Twenty One: Coffee Shop

585 129 98
                                    

*Please play song on the media first to make your feel up while reading this part. I hope you enjoy and feel the story :")





Rupi Kaur said, "Don't mistake salt for sugar. If he wants to be with you, he will. It's that simple." –Raina

.

.

.

.

.

.

Raina



Belakangan ini, gue lagi suka sama bukunya Rupi Kaur yang judulnya Milk and Honey. Entah kenapa, banyak dari isi puisinya yang relate to me so well. Salah satunya yang gue bilang di atas.

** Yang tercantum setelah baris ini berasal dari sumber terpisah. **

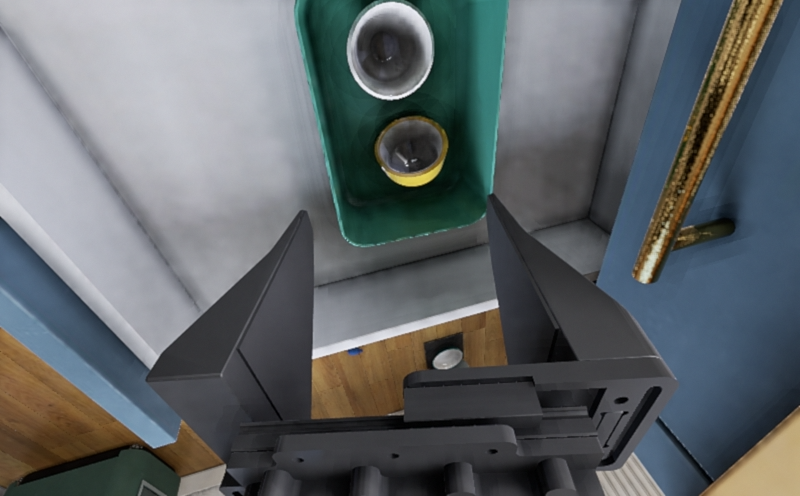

Benar dia bilang if he wants to be with you, ya he will. Gue nggak perlu berjuang keras untuk membuat dia menginginkan gue karena tanpa gue perlu berjuang mati-matian pun, Iyon akan berjuang dengan dirinya sendiri. Gue jadi kembali berpikir, apa gue terlalu memaksakannya ya? Apa gue terlalu berjuang terlalu keras untuk membuatnya mencintai gue? Padahal gue tau rasa cinta sama seseorang itu nggak bisa dipaksakan. Semua yang namanya perasaan memang nggak bisa dipaksa. Mau itu perasaan suka, benci, sayang, cinta, nggak ada yang bisa maksa.

Tapi, sekali lagi, setiap kali gue berniat untuk berhenti, perasaan takut itu langsung menjalar cepat, seperti api yang membara pada sehelai tisu. Gerakannya cepat tak terkendali. Gue takut kalau gue lepas sama dia, gue jadi apa? Gue nggak bisa membayangkan hari-hari gue tanpa dia ke depan. Apalagi sekarang Iyon udah nggak sedingin dulu meski dasarnya gue masih belum tau perasaan dia ke gue kayak gimana.



"Aw." Gue meringis saat sadar seseorang menjitak ubun-ubun kepala gue tanpa perasaan. Gak perlu noleh pun, gue tau siapa dia. Orang yang udah janji untuk mentraktir gue selama seminggu di waktu libur sekolah. "Sakit ih!" lanjut gue sebal.

"Habis ngelamun terus. Seneng banget." ujarnya santai sambil duduk di depan meja gue.

Kita berdua memilih meja kayu tinggi yang bersebelahan dengan jendela besar. Di balik jendela itu ada Jalan Braga yang nggak kenal hari akan selalu ramai setiap malam. Ya, kali ini Vio niat bawa gue buat ngopi-ngopi cantik ke salah satu coffee shop yang ada di Jalan Braga.

"Lo pesenin gue apa?" tanya gue mengalihkan pembicaraan.

"Cokelat lah, apa lagi. Gue nggak mau ya pulang dari sini bawa lo yang tepar gara-gara gak kuat minum kopi."

"Tau banget sih lo..."

"Eh by the way gimana hubungan lo sama Rion? Membaik?"

Gue menghela napas panjang, membuang pandangan dulu sebentar ke sebelah kiri untuk melihat orang-orang berlalu-lalang di trotoar. "Baik, sih. Tapi gitu. Masih nggak ketebak."

Vio menyungging senyum lebar yang menenangkan. "Dia nggak pernah berubah dari dulu, Ra. Masih kayak gitu dan akan selalu kayak gitu. Nggak ketebak."

"Lo sedeket apa sih sama dia?"

"Deket banget. Lo kan tau kalo gue main ke rumah dia, gue sering tiduran di kasurnya, makan kacang goreng, ngebiarin Rion tiduran di sofa karena gue kalo tiduran suka topless. Rion takut disangka gay katanya." Vio mengakhiri kalimatnya dengan tawa yang diikuti gue.